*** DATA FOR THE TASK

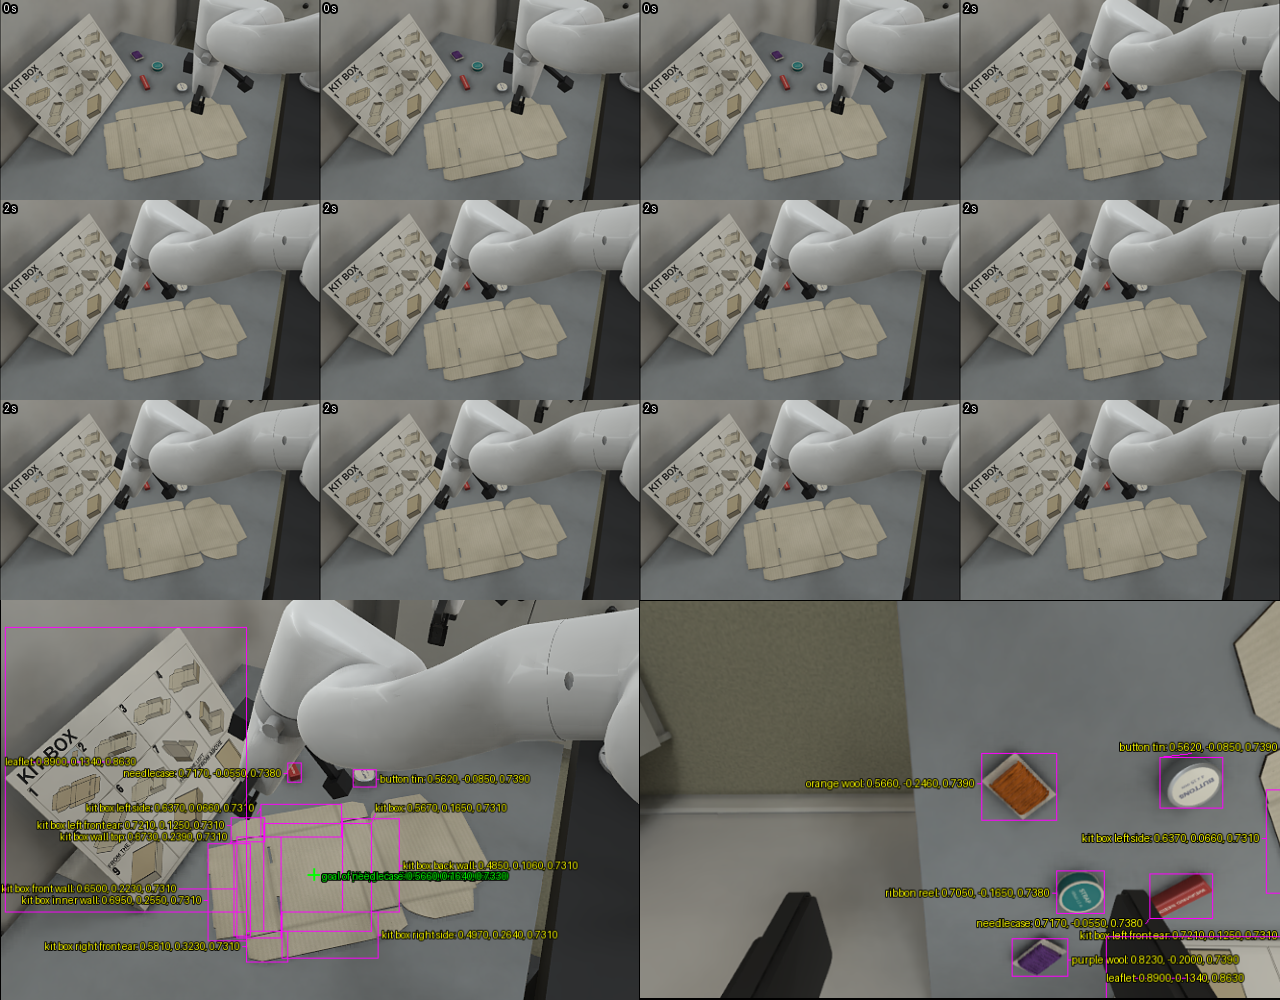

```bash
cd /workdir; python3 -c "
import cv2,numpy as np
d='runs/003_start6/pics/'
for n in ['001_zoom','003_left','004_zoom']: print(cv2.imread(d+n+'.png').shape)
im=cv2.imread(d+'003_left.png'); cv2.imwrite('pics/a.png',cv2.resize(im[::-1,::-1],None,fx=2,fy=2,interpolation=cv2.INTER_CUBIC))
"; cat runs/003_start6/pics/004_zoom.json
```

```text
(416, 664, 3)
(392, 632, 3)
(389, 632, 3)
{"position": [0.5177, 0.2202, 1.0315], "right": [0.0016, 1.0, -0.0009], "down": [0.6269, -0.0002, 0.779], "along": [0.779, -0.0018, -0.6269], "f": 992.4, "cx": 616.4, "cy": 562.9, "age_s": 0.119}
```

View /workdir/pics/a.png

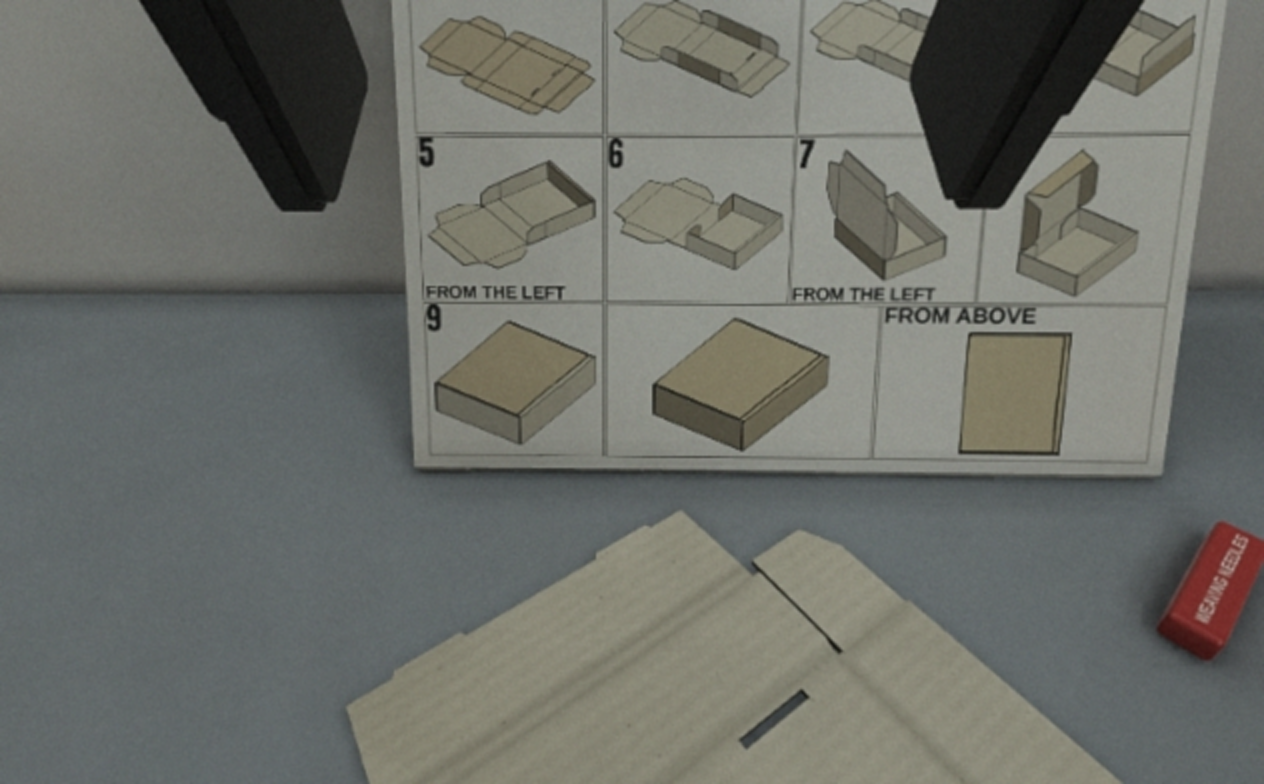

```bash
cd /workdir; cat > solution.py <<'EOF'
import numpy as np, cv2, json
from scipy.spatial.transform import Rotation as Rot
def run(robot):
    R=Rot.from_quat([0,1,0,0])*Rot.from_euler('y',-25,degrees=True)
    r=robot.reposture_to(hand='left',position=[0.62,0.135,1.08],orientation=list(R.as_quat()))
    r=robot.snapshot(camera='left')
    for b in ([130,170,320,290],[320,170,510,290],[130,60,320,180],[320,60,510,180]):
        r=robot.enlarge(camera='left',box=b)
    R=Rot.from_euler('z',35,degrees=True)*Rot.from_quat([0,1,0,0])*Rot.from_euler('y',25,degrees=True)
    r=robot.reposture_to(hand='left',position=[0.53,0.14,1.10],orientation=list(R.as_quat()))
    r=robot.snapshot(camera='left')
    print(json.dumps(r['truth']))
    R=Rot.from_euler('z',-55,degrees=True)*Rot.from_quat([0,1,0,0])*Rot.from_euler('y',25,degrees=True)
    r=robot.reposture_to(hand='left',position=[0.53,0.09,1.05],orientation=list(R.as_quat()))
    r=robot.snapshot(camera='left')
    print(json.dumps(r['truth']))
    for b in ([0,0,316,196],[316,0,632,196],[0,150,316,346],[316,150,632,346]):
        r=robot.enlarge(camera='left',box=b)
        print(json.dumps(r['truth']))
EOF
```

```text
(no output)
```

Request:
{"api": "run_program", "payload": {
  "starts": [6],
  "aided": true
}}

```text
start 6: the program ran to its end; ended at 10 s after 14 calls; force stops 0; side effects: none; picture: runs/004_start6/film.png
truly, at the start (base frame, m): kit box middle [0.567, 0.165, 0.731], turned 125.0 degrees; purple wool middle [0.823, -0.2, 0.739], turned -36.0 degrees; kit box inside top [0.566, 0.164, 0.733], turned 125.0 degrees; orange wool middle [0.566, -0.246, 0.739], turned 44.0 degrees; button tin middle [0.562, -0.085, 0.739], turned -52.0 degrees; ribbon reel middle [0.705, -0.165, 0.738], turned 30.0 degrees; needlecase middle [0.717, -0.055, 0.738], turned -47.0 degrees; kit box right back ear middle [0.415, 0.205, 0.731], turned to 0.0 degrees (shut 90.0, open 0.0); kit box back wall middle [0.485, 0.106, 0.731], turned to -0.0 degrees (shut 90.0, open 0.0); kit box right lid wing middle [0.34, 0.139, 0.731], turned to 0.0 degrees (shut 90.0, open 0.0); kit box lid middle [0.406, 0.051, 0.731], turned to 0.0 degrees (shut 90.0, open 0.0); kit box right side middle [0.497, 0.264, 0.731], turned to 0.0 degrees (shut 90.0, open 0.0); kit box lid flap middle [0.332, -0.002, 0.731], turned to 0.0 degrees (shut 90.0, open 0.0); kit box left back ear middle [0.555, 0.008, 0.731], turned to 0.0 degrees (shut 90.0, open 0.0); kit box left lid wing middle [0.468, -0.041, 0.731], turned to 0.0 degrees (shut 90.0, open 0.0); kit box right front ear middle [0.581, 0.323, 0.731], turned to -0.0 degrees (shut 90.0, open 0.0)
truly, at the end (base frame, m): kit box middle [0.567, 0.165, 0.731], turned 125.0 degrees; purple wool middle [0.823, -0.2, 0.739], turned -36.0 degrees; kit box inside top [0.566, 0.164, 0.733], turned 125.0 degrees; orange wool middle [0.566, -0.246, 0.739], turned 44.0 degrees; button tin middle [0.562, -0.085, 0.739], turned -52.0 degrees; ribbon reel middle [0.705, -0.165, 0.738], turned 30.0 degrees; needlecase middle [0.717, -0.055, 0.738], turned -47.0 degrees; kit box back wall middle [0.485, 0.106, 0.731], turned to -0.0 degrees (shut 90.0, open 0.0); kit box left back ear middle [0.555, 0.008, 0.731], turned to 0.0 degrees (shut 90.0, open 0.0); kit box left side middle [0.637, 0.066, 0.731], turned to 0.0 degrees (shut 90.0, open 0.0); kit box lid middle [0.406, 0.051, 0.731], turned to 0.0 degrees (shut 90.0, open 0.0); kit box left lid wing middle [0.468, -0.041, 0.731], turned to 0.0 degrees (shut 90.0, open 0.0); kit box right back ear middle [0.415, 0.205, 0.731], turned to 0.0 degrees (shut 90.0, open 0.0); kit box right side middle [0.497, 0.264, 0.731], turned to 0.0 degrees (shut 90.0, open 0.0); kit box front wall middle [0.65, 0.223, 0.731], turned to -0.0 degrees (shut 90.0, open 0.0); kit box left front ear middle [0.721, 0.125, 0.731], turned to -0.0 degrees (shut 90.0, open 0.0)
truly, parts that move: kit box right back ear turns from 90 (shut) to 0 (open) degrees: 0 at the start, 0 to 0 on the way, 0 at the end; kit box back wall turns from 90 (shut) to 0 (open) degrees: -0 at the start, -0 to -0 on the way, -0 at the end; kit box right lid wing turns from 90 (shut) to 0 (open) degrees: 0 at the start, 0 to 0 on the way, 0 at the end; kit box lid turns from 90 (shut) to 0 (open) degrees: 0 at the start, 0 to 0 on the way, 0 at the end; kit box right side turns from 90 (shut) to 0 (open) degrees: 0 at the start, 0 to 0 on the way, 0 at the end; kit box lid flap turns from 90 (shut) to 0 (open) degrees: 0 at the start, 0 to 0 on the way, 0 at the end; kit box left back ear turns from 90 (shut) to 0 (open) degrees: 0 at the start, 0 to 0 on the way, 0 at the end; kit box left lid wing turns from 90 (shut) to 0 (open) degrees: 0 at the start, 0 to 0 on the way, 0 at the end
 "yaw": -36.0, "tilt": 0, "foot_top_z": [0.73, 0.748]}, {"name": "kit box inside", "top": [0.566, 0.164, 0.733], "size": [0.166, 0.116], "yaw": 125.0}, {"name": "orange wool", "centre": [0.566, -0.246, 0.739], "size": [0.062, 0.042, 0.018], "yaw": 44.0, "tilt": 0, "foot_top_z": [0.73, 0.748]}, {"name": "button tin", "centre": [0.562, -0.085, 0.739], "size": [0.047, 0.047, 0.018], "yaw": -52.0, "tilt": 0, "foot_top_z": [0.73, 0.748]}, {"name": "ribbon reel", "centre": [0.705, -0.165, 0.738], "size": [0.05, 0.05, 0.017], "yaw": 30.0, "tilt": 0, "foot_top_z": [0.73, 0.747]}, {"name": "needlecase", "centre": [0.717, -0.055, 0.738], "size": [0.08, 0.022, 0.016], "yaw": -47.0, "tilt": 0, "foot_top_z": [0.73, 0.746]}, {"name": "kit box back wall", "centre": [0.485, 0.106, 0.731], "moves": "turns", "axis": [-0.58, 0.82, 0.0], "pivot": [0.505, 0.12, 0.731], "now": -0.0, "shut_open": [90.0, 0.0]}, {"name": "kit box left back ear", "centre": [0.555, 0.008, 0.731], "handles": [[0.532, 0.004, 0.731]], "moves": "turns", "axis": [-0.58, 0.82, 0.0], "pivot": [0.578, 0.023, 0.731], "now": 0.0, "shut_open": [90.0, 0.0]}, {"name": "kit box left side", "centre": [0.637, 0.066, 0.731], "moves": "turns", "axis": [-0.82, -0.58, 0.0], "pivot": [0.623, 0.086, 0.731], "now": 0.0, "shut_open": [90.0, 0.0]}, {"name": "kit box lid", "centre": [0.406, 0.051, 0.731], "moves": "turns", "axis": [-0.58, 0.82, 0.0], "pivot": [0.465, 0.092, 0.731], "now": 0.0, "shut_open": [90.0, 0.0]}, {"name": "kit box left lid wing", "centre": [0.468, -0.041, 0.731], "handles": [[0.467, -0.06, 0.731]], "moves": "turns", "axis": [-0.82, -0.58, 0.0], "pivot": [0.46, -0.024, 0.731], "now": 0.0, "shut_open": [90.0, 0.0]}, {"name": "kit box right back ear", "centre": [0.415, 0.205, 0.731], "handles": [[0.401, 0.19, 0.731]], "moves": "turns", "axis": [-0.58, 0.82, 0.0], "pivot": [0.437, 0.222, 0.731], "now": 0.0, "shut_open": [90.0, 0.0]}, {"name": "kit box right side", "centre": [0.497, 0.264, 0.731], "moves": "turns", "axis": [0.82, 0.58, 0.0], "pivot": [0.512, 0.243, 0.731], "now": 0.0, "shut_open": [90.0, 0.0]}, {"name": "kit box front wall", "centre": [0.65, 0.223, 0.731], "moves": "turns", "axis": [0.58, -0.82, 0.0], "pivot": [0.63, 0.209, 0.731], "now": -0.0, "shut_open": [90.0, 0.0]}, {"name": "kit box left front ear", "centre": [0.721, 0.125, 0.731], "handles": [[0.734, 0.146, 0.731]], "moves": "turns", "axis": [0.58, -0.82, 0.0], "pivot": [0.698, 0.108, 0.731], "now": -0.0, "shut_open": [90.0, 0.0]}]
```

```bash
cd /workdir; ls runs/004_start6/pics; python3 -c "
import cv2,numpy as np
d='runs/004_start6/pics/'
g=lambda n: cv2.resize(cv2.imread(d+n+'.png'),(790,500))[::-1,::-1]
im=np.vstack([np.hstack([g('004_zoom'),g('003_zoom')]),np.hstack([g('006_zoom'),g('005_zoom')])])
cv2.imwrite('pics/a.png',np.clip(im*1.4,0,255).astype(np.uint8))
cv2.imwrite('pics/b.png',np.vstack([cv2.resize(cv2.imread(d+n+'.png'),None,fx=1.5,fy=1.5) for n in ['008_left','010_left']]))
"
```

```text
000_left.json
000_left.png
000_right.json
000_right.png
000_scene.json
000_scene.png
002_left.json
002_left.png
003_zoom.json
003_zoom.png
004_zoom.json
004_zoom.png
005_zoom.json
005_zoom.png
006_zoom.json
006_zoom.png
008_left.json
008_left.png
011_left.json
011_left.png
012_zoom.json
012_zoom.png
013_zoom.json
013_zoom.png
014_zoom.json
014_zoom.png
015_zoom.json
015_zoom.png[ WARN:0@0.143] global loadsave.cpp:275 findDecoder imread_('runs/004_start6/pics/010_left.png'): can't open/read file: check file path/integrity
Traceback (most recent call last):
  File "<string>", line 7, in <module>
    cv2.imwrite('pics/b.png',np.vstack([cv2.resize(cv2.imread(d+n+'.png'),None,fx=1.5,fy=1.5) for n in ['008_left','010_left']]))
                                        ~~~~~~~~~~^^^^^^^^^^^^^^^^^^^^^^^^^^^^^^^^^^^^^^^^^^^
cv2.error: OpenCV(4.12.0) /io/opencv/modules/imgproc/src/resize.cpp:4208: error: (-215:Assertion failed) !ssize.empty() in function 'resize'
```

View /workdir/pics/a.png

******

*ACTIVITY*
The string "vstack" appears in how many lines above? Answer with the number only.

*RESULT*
3